Hostname | Memory (GB) | CPU Type | CPUs | Cores/CPU | Threads/Core | Total Cores | GPUs | GPU Type |
---|---|---|---|---|---|---|---|---|
gpusrv[01-08] | 256 | Intel | 2 | 10 | 2 | 20 | 4 | Nvidia RTX 2080Ti |
Nodes controlled by the SLURM Job Scheduler
See our main article on Slurm for more information.
These servers are available by submitting a job through the SLURM job scheduler.
All GPU, Memory, CPU, etc. counts are per node.
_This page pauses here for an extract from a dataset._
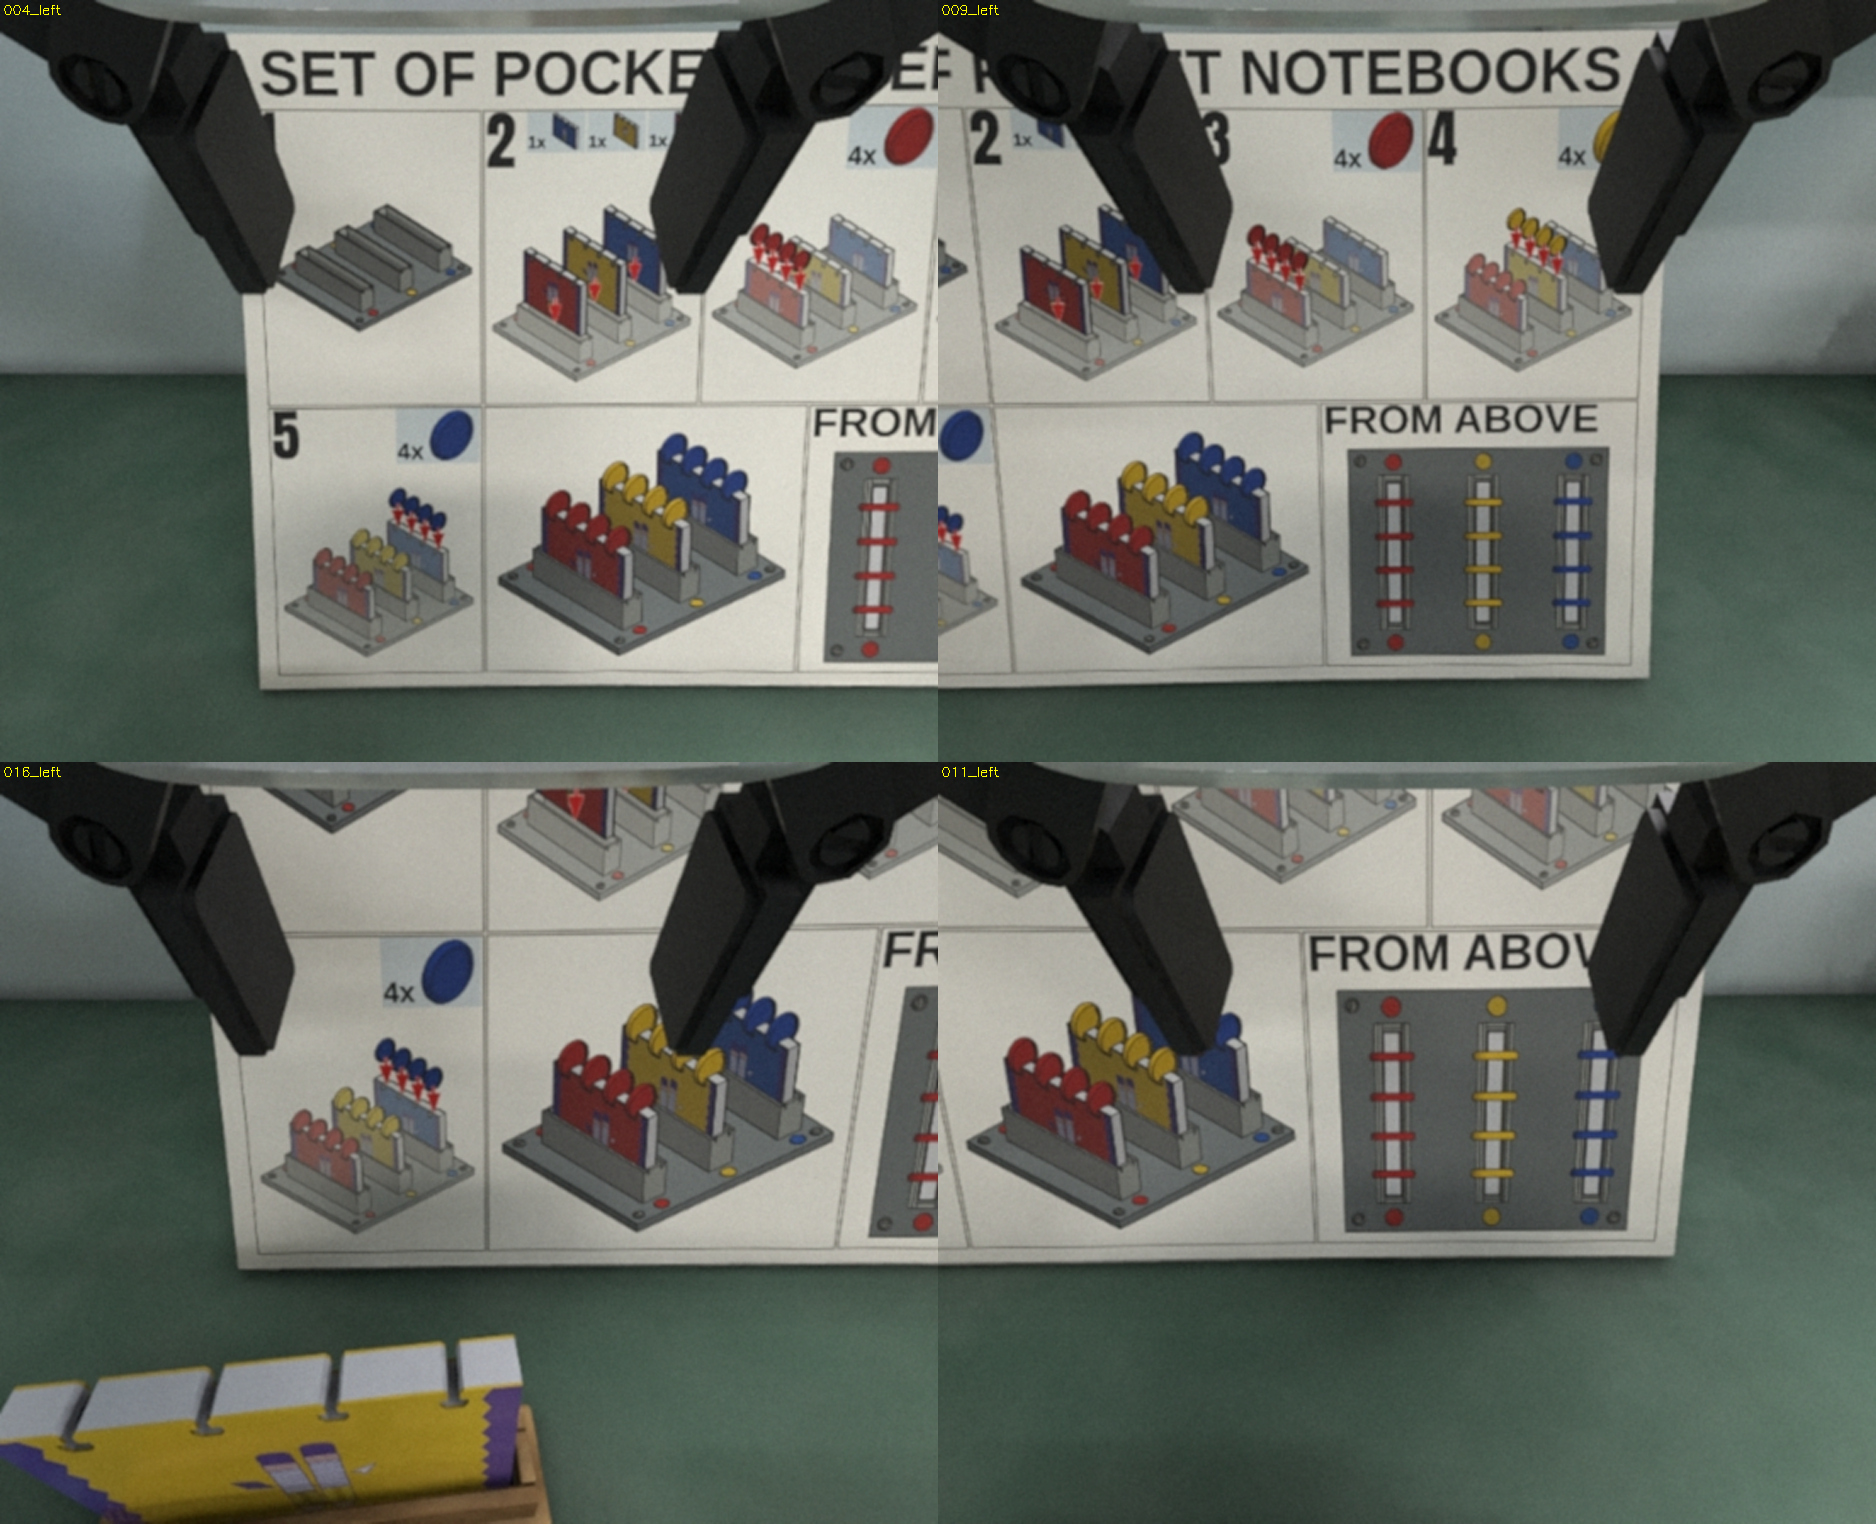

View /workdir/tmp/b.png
Hostname | Memory (GB) | CPU Type | CPUs | Cores/CPU | Threads/Core | Total Cores | GPUs | GPU Type |
---|
affogato[01-15] | 128 | Intel | 2 | 8 | 2 | 32 | 0 | |
affogato[11-15] | 128 | Intel | 2 | 8 | 2 | 32 | 4 | Nvidia GTX1080Ti |
ai[01-06] | 64 | Intel | 2 | 8 | 2 | 32 | 4 | Nvidia GTX1080Ti |
cheetah01 | 256 | AMD | 2 | 8 | 2 | 32 | 4 | Nvidia A100 |
cheetah[02-03] | 1024(2) | Intel | 2 | 18 | 2 | 72 | 2 | Nvidia RTX 2080Ti |
cortado[01-10] | 512 | Intel | 2 | 12 | 2 | 48 | 0 | |
doppio[01-05] | 128 | Intel | 2 | 16 | 2 | 64 | 0 | |
falcon[1-10] | 128 | Intel | 2 | 6 | 2 | 24 | 0 | |
hermes[1-4] | 256 | AMD | 4 | 16 | 1 | 64 | 0 | |
lynx[01-04] | 64 | Intel | 4 | 8 | 2 | 32 | 4 | Nvidia GTX1080Ti |
lynx[05-07] | 64 | Intel | 4 | 8 | 2 | 32 | 4 | Nvidia P100 |
lynx[08-09] | 64 | Intel | 4 | 8 | 2 | 32 | 3 | ATI FirePro W9100 |
lynx[10] | 64 | Intel | 4 | 8 | 2 | 32 | 0 | Altera FPGA |
lynx[11-12] | 64 | Intel | 4 | 8 | 2 | 32 | 0 | |
nibbler[1-4] | 64 | Intel | 2 | 10 | 2 | 20 | 0 | |
optane01 | 512(1) | Intel | 2 | 16 | 2 | 64 | 0 | |
ristretto[01-04] | 128 | Intel | 2 | 6 | 1 | 12 | 8 | Nvidia GTX1080Ti |
slurm[1-5] | 512 | Intel | 2 | 12 | 2 | 24 | 0 | |
trillian[1-3] | 256 | AMD | 4 | 8 | 2 | 64 | 0 |
(1) Intel Optane memory
(2) In addition to 1TB of DDR4 RAM, these servers also house a 900GB Optane NVMe SSD and a 1.6TB NVMe regular SSD drive
Job Scheduler Queues
See our main article on Slurm for more information on using queues (“partitions”)
Queue | Nodes |
---|---|
main | cortado[01-10], doppio[01-05], falcon[1-10], granger[1-8], hermes[1-4], lynx[10-12], nibbler[1-4], optane01, slurm[1-5], trillian[1-3] |
gpu | affogato[11-15], ai[01-06], cheetah[01-03], lynx[01-09], ristretto[01-04] |
Group specific computing resources
Several groups in CS deploy servers that are used exclusively by that group. Approximately 40 servers are deployed in this fashion, ranging from traditional CPU servers to specialized servers containing GPU accelerators.